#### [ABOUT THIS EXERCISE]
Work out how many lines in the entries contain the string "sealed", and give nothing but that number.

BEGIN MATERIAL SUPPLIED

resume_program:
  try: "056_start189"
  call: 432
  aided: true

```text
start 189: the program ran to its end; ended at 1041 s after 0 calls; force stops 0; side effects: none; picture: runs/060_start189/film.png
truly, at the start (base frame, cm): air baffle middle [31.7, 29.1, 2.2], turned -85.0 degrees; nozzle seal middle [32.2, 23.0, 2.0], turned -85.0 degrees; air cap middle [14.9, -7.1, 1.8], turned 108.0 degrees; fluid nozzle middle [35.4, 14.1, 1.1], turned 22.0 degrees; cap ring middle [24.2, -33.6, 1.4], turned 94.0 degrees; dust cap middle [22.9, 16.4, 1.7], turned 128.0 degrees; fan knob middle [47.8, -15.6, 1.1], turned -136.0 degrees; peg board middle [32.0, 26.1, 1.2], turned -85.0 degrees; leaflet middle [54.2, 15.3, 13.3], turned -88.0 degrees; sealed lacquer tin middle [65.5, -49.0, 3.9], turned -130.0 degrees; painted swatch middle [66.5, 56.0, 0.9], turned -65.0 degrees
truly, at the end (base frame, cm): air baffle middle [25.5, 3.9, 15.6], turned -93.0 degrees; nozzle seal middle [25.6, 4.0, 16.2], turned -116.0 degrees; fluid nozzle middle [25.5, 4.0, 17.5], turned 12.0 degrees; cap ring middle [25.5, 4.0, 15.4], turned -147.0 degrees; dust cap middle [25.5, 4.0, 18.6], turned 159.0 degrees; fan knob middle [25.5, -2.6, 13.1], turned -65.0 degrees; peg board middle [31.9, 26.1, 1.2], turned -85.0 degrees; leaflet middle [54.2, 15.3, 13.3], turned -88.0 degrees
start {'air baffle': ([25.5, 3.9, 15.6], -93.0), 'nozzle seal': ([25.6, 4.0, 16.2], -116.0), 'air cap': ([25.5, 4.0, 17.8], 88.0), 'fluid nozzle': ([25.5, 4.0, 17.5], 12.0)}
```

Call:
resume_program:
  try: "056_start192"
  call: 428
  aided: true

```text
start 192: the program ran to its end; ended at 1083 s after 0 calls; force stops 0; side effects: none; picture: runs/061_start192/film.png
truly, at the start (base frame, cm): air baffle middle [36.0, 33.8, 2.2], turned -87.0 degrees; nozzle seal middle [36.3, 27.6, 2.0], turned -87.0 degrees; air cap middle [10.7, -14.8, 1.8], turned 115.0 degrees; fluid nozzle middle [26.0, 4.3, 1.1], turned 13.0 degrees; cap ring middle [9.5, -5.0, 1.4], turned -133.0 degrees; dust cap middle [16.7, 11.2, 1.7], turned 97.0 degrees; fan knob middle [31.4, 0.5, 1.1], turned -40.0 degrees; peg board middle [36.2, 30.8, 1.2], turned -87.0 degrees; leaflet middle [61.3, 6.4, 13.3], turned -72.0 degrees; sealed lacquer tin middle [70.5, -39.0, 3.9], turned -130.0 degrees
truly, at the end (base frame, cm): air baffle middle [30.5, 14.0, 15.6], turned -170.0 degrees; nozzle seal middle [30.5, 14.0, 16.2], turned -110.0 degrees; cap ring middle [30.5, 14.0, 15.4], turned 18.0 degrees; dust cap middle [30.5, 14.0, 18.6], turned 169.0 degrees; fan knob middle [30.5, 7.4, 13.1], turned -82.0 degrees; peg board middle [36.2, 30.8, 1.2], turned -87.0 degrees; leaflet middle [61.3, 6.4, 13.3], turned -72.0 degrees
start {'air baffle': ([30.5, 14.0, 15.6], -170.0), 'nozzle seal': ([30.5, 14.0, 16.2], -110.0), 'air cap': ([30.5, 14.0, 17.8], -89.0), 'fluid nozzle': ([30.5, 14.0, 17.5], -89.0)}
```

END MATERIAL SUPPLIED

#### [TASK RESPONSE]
2